Do I Need an FHA Refinance?
April 3, 2021Reasons Why a Homeowner May Choose to Refinance
1. HISTORICALLY LOW RATES
If you are someone who goes into your bank regularly, you are probably used to a banker asking if you are interested in refinancing, since interest rates are “historically low.” It may seem like the word “historic” is thrown around a lot, it has been true since 2019. Interest rates started to decline in 2019 and have fallen steadily through 2020. The average rate for a 30-year, fixed rate home loan has fallen from 4.94% in November 2018, to 3.33% at the start of April 2020. A point drop in your interest rate could translate to huge savings with each monthly payment, which is why refinancing in such times can be a good idea.
2. SHORTENING YOUR TERM
Many borrowers also choose to refinance their mortgage so that their loan term is shortened. This may work for borrowers who have some long-term debts and enough money coming in each month to pay the mortgage off sooner. Shortening your loan term will mean increasing your monthly payments, so you will want to make sure your finances are managed and that your income is reliable. For many borrowers, it can be worth the higher payments, since shorter-term mortgages usually have lower interest rates, and borrowers end up saving on interest payments because they are paying it for a shorter amount of time.
3. GOING FROM ARM TO FIXED RATE MORTGAGE
A common reason many borrowers refinance is to go from an adjustable-rate mortgage to a fixed rate loan, usually because they want the security of a set monthly payment. Such refinances make the most sense when interest rates are low, probably before the introductory period on the ARM ends.
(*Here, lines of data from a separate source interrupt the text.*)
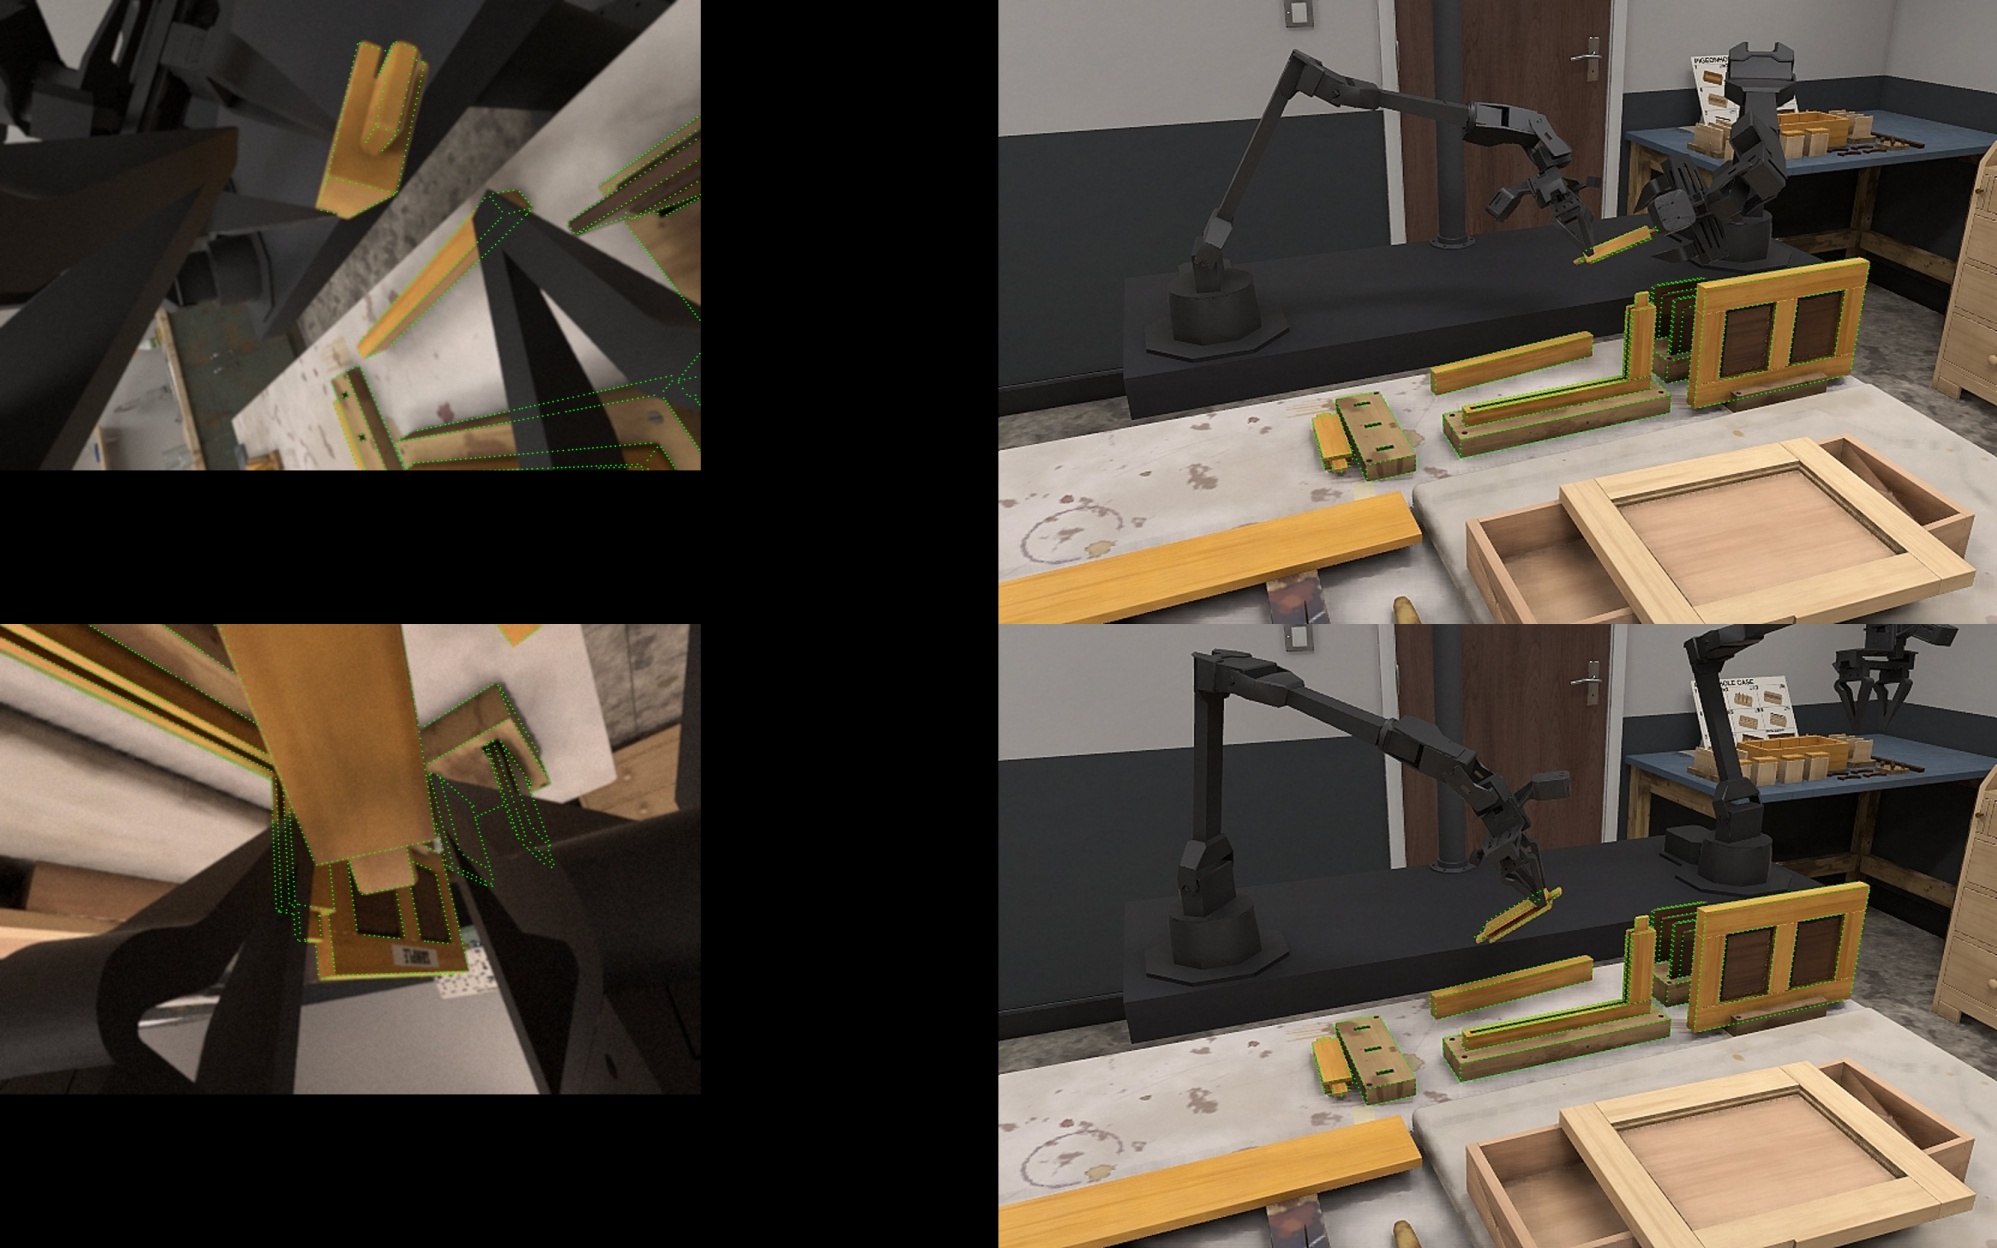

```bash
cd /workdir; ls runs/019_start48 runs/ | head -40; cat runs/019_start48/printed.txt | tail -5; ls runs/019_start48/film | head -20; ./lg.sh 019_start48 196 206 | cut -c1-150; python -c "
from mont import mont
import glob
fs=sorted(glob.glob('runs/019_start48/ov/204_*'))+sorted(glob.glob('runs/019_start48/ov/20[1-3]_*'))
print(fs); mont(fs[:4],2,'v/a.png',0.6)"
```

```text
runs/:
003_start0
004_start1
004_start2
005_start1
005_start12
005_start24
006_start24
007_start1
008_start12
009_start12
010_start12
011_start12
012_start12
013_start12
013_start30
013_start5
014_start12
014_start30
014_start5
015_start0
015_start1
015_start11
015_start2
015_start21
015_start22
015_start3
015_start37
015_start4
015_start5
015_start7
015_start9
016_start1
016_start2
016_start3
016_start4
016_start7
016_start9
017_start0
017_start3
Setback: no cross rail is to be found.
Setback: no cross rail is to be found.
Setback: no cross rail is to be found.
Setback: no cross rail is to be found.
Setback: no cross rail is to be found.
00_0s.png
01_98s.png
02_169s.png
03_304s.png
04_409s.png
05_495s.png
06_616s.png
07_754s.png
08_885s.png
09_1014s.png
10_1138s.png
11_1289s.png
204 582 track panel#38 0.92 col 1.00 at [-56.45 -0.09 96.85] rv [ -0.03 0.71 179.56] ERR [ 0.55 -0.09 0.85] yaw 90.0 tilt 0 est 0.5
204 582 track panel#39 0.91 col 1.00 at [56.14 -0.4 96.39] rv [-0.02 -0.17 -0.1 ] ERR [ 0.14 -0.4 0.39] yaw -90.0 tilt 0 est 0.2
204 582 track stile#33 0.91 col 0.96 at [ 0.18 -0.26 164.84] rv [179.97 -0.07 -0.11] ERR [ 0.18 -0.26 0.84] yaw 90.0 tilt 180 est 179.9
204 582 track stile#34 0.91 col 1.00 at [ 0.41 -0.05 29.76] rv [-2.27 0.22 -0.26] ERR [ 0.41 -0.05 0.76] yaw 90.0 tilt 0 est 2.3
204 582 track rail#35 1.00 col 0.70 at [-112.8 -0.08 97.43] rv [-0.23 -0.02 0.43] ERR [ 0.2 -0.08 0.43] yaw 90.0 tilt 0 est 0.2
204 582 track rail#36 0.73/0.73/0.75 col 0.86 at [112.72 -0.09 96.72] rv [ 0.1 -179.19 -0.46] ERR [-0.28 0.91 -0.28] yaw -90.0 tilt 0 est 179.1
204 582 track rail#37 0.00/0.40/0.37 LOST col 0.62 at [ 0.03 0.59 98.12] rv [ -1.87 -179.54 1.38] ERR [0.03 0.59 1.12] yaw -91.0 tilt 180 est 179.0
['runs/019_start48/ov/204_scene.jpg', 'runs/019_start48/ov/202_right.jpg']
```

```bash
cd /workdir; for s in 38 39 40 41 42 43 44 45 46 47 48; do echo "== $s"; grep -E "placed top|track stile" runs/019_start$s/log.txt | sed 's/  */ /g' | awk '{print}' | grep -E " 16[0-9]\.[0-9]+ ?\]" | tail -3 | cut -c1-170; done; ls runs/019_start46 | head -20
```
4. CONSOLIDATING YOUR DEBT
Many borrowers may choose a cash-out refinance to take better control of debt. By consolidating different loans (such as credit card bills and auto loans) into a one mortgage, they can have a single, fixed monthly payment, which is much easier to manage. Mortgages have lower interest rates compared to all other personal loans, so piling all your debt into a mortgage makes financial sense. Additionally, if it is timed right and interest rates are low, borrowers can also take advantage of market conditions and lower their monthly payment.
Is Now the Right Time?
It is impossible to say with certainty what the future holds and interest rates can change at any point, but they are expected to remain low till the end of 2020, if not longer. Capitalizing on the current market rates might be in your best interest and could lower your monthly payment significantly. However, refinances are at an all-time high and that means lenders are experiencing a huge number of applications, which could potentially make loans slower to process.
Refinancing also comes with closing costs, so for some mortgage holders, it might not be worth the time or money to deal with it. One rule of thumb for refinancing is that you should plan to live in your home long enough to break even. Do the math to see how long you need to reside in the home to recoup the cost of refinancing in the interest you save.
It is also important to keep in mind that during the Coronavirus pandemic, many lenders have increased their eligibility requirements for refinances, especially for government-sponsored programs like FHA loans, such as higher minimum credit scores more detailed proof of employment and income.
Ultimately, the future is uncertain, and interest rate projections can turn out wrong. However, if you have not had a mortgage review in the past couple of years, it is worth getting in touch with a loan officer to see if a refinance could save you some money in the long run.